On Friday, the House voted 253-167 for the Regulatory Accountability Act (H.R. 3010), a major reworking of the 1946 Administrative Procedures Act. It would codify requirements on agencies to pursue earlier public outreach, improved scientific data, less closed door regulating, more built-in cost benefit analysis and more formal reviews of evidence of the effects of proposed "high-impact rules" costing more than a $1 billion.
On Thursday, the House voted 263-159 for the Regulatory Flexibility Improvements Act (H.R. 527), which would require agencies to step up efforts to identify costs that new regulations could impose on small businesses, write the regulations in ways that reduce costs and increase input from small businesses in the process.
A Senate version of the accountability act, introduced by Sen. Rob Portman, R-Ohio, has not emerged from the Homeland Security and Governmental Affairs Committee.
"The Regulatory Flexibility Improvements Act responds to the administration's words about the need to protect small businesses from over-regulation," House Judiciary Committee Chairman Lamar Smith, R-Texas, said in a statement. "The bill makes carefully targeted reforms to the current law to ensure that agencies properly analyze how a new regulation will affect small businesses before adopting that regulation."
Rep. Sam Graves, R-Mo., cited several recent studies, including an October Gallup poll, that found complying with government regulations was the most important problem that small business owners faced.
"According to a 2010 Small Business Administration study, small firms bear a regulatory cost that is 36 percent higher than the cost of regulatory compliance for large businesses," said Graves, who chairs the Small Business Committee.
"Economic recovery begins with our small businesses, but this will not happen unless we rein in the mass of regulations coming from Washington," he said.
A White House statement issued before the vote Thursday said the Regulatory Flexibility Improvements Act "would impose unneeded and costly analytical and procedural requirements on agencies that would prevent them from performing their statutory responsibilities. It would also create needless regulatory and legal uncertainty and increase costs for businesses and further impede the implementation of common-sense protections for the American public."
Similar language was used in the White House critique of the Regulatory Accountability Act, charging that it would "require cumbersome 'formal' rule-making for a new category of rules, for which agencies would have to conduct quasi-adjudicatory proceedings. It would impose unnecessary new evidentiary standards as a condition of rule-making," the statement said. "It would subject the regulatory process to unneeded rounds of litigation . . . and undermine the executive branch's ability to adapt regulatory review to changing circumstances.
The Obama administration argued that its "deep commitment to promoting small business" and relieving regulatory burdens is reflected in the president's January executive order.
The Regulatory Flexibility Improvements Act was blasted by Scott Slesinger, legislative director of the Natural Resources Defense Council. He told Government Executive it "has nothing to do with small business but gives large businesses the opportunity to hide behind small business in analyzing the impact." It also would "give the SBA power to hold up regulations, making it a super-regulator," he said.

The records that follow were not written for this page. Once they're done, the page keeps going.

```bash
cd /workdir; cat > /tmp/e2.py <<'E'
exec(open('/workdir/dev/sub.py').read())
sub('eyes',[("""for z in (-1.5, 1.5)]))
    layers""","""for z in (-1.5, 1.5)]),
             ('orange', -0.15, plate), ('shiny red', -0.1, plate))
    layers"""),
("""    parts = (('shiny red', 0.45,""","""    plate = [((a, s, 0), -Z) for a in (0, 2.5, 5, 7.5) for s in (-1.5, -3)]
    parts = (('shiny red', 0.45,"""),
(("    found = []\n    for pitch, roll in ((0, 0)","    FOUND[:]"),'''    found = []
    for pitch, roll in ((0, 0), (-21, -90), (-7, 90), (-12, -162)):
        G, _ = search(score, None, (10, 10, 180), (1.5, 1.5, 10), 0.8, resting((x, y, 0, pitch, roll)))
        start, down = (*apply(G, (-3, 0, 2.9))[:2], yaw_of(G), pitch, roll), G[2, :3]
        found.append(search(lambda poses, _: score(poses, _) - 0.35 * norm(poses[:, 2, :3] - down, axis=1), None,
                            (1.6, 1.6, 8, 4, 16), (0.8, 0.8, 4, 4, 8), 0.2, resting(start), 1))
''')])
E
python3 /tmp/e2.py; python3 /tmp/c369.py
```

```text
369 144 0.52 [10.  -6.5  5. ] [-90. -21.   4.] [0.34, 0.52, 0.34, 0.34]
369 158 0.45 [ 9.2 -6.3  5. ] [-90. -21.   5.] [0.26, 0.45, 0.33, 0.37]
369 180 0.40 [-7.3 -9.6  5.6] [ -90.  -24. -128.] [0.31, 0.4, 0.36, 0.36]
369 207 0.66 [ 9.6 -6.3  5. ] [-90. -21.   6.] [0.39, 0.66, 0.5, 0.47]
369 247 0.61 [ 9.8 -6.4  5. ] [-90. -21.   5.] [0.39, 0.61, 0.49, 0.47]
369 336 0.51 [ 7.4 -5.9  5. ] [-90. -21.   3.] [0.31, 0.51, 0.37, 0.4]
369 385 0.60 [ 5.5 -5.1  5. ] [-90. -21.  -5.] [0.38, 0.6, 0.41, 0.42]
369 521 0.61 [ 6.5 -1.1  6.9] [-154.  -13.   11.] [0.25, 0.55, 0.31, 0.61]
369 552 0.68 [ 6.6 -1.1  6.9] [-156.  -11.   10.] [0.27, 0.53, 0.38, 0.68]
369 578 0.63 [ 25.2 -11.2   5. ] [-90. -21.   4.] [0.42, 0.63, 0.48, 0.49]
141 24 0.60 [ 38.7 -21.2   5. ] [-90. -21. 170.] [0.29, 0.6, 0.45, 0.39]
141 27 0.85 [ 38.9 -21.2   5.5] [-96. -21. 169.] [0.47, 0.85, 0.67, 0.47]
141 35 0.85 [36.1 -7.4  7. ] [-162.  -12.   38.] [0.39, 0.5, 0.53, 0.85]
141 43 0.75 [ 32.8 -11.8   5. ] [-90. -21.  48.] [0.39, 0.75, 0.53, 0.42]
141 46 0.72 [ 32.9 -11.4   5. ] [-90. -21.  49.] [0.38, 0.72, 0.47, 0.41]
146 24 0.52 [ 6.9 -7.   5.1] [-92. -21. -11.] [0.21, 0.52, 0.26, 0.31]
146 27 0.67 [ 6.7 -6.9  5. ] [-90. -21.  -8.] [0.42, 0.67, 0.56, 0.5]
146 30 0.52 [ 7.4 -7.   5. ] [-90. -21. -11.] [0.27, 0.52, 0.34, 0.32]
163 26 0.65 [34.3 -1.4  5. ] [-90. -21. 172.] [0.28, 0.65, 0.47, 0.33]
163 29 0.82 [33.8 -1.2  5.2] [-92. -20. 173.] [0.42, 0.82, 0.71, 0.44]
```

The Regulatory Accountability Act drew equally harsh criticism from Katherine McFate, president of the nonprofit OMB Watch. She wrote in a blog that it would "mandate new, duplicative agency reviews; overturn established administrative law practices; give corporate interests countless new ways to influence, slow, or simply stop the rule-making process; and allow judges to substitute their own judgments for those of scientific experts and agency staff."